The case perfectly illustrates the path from balance to excess. Balance is hard to achieve, requires training to appreciate, and transports you to a realm of harmony, serenity, and discrimination. Emphasize one feature, one appetite, one clamorous impulse, however, and you will no longer have to trouble yourself with balance. You will create a taste based not on restraining something but on letting it rip. You will have launched a new form of excess. And because excess breeds excess, you will find yourself more and more driven to emphasizing the feature that distinguishes your product, be it oak, resin, high alcohol, the intense forward fruit flavors that can be squeezed out of Shiraz or the gooseberry mouth-spray of fast-fermented Sauvignon.
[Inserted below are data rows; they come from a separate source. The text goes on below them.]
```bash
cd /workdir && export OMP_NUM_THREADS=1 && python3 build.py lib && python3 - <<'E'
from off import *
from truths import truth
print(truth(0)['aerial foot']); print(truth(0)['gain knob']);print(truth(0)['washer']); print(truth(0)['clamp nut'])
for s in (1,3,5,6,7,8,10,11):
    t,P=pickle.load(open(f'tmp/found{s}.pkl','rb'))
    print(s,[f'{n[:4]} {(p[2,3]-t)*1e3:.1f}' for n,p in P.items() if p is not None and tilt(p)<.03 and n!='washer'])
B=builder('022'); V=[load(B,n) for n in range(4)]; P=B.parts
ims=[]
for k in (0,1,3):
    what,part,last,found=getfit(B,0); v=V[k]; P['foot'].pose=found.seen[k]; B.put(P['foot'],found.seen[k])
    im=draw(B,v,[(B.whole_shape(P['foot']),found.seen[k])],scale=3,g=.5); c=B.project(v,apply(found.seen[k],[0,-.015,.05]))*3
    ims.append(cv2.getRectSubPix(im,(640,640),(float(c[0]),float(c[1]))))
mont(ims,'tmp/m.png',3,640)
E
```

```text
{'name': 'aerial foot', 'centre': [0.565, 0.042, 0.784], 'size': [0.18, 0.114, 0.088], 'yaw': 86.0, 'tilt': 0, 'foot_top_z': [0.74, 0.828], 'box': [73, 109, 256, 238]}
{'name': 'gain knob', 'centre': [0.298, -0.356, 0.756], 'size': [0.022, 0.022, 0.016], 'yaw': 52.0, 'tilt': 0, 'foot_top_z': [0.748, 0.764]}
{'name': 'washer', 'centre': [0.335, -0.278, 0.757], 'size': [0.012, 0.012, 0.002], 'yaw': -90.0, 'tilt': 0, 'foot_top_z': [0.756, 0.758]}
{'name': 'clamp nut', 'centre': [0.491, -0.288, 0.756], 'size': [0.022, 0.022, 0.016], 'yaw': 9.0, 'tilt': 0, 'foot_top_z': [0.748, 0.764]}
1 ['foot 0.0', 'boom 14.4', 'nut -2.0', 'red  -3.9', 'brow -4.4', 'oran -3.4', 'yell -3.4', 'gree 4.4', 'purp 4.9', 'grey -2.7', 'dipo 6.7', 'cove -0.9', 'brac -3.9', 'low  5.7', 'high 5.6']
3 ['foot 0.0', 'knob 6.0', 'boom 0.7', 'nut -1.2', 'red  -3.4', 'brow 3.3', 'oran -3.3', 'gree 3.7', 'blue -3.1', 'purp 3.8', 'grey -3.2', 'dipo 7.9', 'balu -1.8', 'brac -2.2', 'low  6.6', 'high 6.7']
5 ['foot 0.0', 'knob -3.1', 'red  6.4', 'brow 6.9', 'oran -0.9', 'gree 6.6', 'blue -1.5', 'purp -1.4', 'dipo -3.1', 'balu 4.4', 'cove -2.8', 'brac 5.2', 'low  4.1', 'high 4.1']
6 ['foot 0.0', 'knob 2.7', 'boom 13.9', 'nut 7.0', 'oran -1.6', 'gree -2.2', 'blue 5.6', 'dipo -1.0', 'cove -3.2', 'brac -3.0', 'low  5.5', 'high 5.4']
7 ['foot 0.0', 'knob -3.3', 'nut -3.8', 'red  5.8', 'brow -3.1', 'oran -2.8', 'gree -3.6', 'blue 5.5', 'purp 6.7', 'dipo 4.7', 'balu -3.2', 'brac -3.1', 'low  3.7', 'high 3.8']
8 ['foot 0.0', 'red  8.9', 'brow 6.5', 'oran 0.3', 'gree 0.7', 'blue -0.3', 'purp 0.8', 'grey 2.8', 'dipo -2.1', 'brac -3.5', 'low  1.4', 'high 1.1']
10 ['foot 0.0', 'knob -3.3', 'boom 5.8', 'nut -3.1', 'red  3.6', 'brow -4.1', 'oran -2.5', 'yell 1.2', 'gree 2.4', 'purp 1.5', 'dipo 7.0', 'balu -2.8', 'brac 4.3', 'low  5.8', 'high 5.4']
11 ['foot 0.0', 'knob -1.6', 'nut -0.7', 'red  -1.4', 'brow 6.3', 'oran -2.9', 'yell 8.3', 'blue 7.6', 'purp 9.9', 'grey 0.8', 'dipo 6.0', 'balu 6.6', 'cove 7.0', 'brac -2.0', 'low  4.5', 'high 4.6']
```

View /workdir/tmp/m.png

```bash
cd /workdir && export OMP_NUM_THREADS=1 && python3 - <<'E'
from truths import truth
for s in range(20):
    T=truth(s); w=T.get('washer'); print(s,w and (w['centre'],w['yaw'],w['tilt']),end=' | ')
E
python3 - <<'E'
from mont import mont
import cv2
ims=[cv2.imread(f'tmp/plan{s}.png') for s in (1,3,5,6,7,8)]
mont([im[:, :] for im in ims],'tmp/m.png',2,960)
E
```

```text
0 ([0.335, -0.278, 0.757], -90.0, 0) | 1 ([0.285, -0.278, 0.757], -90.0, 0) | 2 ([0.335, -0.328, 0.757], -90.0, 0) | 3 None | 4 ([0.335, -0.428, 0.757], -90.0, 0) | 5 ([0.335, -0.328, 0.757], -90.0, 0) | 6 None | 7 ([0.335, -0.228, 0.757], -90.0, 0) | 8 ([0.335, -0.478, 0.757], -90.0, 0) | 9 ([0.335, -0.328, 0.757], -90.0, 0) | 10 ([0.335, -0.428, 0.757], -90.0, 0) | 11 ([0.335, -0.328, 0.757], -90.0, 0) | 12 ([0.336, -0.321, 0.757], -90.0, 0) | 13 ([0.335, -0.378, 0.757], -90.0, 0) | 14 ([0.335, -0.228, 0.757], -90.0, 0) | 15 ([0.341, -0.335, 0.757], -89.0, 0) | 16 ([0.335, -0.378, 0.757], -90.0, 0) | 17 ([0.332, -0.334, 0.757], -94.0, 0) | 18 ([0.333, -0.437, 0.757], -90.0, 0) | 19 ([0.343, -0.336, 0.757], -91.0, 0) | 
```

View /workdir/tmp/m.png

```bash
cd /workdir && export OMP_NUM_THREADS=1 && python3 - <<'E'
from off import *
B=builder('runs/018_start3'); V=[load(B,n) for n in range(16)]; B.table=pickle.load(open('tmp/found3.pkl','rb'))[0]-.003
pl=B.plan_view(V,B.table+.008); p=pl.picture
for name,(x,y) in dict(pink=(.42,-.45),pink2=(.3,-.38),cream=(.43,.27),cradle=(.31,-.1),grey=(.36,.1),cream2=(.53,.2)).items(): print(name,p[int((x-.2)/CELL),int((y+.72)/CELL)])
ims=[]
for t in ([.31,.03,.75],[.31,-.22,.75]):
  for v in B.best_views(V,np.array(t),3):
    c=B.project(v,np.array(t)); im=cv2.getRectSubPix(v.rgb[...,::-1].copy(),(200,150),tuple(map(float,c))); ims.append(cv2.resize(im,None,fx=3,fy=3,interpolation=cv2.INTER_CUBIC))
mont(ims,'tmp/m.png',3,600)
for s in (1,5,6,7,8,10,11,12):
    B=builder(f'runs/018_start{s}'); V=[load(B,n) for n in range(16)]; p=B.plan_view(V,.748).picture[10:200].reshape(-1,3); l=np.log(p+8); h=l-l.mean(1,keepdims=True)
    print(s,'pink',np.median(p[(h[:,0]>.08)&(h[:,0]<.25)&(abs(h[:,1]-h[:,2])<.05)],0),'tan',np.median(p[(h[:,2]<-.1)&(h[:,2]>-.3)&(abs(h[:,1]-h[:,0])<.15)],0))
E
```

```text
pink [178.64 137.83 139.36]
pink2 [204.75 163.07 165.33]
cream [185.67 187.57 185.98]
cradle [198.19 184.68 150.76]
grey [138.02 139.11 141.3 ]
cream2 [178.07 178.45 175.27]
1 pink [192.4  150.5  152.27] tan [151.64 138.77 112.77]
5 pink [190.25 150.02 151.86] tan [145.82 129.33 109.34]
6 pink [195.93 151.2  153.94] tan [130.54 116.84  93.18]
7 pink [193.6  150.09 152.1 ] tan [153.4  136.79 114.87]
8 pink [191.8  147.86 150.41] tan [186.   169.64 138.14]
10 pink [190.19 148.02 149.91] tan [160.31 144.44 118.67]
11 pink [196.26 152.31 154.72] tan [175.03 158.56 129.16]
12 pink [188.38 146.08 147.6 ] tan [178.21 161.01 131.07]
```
But why should we aim at balance in wine? Surely, de gustibus non est disputandum, and there can be no harm in allowing these democratic flavors to displace the aristocratic breeds of France and Germany. I feel some sympathy for that argument, but in the end I cannot accept it. For I sense a connection between the excesses of the new branded wines and the excesses of the culture to which they minister. Take the case of Germany, where the Riesling grape has been trained over centuries to produce slow-maturing wines of immense subtlety. These wines, which come to us in beautiful bottles bearing the names of historic villages of the Rhine and its tributaries, owe their aromatic complexity and their seemingly immortal freshness to an alcohol content so low that maturation is only just achieved. The new culture of excess has as little time for such wines as for the music of Mozart, which they resemble. Hence the Germans have begun to manufacture dry Riesling forced up to 13% and sold under brand names, advertising the product with posters in which English yobbos egg on their fellow yobbos to get drunk on it. In the old German wines you could taste all the virtues that distinguished the German people: their industry, restraint, precision, scholarship, and Heimatsgefühl. In the new wines you taste only the vices that they share with us, their erstwhile enemies.
And that, surely, is why we should aim for balance. Excess removes distinction. Binge drinkers, gluttons, sex fiends, and druggies are the same in every climate. Live by the Golden Mean, however, and you become a free individual. Where there is balance, there is also distinction. And that goes also for wine.